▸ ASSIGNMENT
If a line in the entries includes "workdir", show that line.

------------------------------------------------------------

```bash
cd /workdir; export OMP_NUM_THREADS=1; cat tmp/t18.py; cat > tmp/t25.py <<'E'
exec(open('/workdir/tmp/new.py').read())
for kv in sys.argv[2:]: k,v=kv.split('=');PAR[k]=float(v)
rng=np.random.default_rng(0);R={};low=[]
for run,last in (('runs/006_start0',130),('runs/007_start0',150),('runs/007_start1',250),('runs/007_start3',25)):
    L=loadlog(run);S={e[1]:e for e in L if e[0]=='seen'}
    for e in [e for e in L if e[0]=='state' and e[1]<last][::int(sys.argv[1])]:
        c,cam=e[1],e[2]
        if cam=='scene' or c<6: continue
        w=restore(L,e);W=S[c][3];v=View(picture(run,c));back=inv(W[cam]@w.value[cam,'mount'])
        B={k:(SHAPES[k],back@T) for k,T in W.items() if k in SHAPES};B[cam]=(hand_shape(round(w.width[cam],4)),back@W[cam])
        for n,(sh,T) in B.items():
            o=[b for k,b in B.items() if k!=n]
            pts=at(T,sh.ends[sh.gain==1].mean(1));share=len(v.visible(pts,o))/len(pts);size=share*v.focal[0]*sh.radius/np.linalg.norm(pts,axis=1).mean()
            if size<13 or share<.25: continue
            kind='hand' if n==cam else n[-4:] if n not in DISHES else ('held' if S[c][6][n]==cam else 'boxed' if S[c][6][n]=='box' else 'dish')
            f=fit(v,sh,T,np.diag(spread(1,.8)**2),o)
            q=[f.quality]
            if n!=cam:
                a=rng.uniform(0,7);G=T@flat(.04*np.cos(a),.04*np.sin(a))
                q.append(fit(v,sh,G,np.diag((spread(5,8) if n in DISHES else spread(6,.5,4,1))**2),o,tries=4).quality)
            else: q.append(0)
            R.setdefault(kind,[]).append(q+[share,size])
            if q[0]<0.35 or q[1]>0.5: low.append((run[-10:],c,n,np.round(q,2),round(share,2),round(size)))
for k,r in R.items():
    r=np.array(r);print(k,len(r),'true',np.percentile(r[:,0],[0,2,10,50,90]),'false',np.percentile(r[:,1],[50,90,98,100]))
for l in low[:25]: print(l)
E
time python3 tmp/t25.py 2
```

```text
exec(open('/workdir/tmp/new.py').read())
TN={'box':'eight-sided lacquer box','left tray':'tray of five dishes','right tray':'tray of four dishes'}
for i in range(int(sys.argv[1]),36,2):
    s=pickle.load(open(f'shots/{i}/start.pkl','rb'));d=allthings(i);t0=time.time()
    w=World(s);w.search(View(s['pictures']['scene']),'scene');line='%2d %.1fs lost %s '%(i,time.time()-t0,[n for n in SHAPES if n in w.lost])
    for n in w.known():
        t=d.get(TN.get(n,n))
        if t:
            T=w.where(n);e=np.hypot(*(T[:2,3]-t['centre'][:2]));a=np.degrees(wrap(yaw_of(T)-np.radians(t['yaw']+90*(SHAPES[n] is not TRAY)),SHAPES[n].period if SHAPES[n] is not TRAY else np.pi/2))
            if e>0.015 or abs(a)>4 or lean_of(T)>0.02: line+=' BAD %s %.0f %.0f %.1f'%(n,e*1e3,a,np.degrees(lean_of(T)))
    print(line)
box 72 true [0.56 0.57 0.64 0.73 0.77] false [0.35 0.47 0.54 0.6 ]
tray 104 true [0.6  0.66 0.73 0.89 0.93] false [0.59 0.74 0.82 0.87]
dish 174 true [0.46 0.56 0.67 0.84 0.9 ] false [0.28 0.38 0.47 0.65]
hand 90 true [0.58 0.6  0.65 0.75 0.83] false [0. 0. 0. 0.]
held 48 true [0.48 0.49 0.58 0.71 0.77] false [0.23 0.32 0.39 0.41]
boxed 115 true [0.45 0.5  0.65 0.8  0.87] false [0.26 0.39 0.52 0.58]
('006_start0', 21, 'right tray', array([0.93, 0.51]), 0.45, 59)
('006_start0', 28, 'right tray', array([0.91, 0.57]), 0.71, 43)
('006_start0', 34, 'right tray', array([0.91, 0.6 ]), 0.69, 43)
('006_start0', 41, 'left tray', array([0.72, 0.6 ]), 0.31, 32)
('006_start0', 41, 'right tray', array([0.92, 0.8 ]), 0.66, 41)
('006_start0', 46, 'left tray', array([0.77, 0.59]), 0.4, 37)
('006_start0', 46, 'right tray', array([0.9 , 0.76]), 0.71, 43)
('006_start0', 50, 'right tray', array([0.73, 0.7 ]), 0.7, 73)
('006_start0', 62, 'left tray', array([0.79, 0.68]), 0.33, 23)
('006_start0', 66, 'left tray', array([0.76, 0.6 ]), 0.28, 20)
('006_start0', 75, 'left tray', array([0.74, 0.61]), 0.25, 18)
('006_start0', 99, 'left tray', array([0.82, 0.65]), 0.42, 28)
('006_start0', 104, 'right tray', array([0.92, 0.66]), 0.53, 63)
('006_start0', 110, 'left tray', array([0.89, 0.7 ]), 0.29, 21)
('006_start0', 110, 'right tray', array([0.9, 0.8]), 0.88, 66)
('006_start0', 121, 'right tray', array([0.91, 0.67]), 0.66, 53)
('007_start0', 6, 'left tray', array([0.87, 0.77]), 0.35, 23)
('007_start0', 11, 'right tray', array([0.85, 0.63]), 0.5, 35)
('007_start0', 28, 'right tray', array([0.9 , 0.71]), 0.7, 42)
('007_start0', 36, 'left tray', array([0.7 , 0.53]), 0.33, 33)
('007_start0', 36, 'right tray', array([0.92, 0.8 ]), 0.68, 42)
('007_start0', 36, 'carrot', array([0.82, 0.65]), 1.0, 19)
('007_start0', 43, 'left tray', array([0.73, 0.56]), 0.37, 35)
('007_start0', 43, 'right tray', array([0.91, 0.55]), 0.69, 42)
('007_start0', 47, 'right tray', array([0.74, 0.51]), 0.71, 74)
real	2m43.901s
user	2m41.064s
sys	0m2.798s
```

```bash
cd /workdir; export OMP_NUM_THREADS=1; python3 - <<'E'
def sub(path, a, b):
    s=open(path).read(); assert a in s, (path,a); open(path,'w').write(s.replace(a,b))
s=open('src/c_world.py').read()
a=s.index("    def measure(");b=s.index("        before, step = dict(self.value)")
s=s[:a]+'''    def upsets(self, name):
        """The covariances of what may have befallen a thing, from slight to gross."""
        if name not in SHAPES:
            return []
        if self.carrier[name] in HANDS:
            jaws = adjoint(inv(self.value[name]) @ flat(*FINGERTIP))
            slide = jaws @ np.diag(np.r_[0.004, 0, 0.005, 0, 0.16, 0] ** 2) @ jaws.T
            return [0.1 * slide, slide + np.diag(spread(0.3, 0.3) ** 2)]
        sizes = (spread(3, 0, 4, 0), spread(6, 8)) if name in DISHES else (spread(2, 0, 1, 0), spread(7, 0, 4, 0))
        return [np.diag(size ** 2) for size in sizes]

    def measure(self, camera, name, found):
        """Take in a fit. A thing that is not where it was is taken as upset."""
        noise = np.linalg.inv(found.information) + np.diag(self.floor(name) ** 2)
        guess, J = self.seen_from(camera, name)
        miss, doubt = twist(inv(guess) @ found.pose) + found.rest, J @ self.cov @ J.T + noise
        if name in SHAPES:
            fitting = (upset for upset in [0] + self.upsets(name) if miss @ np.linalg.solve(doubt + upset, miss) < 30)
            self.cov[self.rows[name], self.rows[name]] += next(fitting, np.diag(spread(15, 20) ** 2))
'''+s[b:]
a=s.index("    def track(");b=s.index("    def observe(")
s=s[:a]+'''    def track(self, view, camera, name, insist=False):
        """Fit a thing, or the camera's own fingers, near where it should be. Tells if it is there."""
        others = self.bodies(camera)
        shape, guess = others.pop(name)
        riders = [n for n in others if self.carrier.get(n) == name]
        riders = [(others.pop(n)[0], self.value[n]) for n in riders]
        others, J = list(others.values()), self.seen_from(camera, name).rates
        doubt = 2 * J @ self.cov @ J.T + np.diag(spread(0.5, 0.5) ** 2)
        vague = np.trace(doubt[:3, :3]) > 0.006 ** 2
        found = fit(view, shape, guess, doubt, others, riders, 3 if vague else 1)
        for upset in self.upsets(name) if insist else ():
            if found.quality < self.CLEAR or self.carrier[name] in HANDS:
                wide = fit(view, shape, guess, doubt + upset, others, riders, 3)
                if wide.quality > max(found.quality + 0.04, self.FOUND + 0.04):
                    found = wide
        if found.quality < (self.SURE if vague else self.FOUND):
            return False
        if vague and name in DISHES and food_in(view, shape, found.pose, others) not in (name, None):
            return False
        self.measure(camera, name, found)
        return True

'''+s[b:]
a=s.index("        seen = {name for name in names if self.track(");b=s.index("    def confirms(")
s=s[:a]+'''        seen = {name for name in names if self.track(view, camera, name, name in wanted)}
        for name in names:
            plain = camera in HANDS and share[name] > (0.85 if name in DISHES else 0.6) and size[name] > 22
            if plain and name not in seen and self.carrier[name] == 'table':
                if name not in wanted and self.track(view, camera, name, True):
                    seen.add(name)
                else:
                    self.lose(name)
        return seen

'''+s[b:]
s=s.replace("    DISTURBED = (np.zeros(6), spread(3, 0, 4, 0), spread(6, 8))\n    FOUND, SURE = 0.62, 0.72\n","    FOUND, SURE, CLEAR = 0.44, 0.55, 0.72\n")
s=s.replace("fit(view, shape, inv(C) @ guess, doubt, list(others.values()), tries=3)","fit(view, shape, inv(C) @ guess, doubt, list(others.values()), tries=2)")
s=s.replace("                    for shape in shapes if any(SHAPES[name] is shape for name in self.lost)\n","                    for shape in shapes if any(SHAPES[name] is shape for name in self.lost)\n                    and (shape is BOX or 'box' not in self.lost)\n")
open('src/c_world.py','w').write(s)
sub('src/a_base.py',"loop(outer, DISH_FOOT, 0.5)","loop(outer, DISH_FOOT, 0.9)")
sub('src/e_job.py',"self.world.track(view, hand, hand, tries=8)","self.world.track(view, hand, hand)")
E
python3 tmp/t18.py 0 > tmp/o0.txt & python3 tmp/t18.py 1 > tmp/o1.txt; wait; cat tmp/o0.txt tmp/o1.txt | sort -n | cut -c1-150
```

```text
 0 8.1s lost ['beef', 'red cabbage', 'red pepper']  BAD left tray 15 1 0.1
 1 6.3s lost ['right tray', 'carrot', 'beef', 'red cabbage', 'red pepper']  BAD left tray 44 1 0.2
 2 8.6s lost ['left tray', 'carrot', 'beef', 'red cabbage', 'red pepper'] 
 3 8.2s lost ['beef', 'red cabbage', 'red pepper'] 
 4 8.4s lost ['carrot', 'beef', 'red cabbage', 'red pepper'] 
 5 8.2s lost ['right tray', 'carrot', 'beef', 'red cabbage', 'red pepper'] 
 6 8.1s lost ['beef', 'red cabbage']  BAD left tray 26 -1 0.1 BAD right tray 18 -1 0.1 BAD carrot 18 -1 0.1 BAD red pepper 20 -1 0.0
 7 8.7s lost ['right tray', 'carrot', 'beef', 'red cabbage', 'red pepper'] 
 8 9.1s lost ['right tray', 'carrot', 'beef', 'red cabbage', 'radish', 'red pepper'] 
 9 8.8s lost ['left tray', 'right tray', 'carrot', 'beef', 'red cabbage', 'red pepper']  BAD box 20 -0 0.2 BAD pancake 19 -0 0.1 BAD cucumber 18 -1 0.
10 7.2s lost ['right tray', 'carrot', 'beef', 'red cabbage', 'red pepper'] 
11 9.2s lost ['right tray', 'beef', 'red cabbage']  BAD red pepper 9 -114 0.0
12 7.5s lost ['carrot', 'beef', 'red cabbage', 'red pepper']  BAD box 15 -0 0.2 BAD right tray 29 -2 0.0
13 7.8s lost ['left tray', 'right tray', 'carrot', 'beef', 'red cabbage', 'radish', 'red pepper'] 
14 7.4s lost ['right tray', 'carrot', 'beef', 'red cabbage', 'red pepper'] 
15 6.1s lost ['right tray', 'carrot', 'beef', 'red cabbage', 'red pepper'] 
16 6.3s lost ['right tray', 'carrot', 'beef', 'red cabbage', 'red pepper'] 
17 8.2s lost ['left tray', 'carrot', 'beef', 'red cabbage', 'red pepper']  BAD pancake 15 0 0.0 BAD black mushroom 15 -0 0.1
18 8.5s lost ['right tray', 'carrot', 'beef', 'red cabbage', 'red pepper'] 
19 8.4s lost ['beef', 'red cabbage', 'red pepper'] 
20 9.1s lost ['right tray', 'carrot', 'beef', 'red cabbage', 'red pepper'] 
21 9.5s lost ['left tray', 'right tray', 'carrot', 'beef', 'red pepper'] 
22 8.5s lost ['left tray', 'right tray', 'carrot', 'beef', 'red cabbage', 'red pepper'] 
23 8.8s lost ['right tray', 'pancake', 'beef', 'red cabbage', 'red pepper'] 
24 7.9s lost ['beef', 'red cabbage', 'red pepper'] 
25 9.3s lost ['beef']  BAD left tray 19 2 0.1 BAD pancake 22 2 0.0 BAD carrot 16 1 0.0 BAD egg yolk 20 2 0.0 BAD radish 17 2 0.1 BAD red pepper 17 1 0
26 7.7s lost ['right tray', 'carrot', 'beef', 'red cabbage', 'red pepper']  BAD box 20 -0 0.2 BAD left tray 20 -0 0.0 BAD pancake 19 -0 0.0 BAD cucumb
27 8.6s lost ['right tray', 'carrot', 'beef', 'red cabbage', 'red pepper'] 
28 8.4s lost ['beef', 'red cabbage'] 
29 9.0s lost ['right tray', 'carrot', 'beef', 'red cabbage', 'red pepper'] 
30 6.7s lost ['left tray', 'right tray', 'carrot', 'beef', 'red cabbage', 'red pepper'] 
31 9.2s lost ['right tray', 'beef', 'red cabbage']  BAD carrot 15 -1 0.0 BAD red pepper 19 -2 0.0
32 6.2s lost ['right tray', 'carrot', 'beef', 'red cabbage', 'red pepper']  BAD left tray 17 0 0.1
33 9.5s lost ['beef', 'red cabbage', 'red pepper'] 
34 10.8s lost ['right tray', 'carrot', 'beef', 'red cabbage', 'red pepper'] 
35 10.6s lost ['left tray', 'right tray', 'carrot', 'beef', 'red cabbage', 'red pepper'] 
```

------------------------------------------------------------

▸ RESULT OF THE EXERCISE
cd /workdir; export OMP_NUM_THREADS=1; cat tmp/t18.py; cat > tmp/t25.py <<'E'
exec(open('/workdir/tmp/new.py').read())
exec(open('/workdir/tmp/new.py').read())
cd /workdir; export OMP_NUM_THREADS=1; python3 - <<'E'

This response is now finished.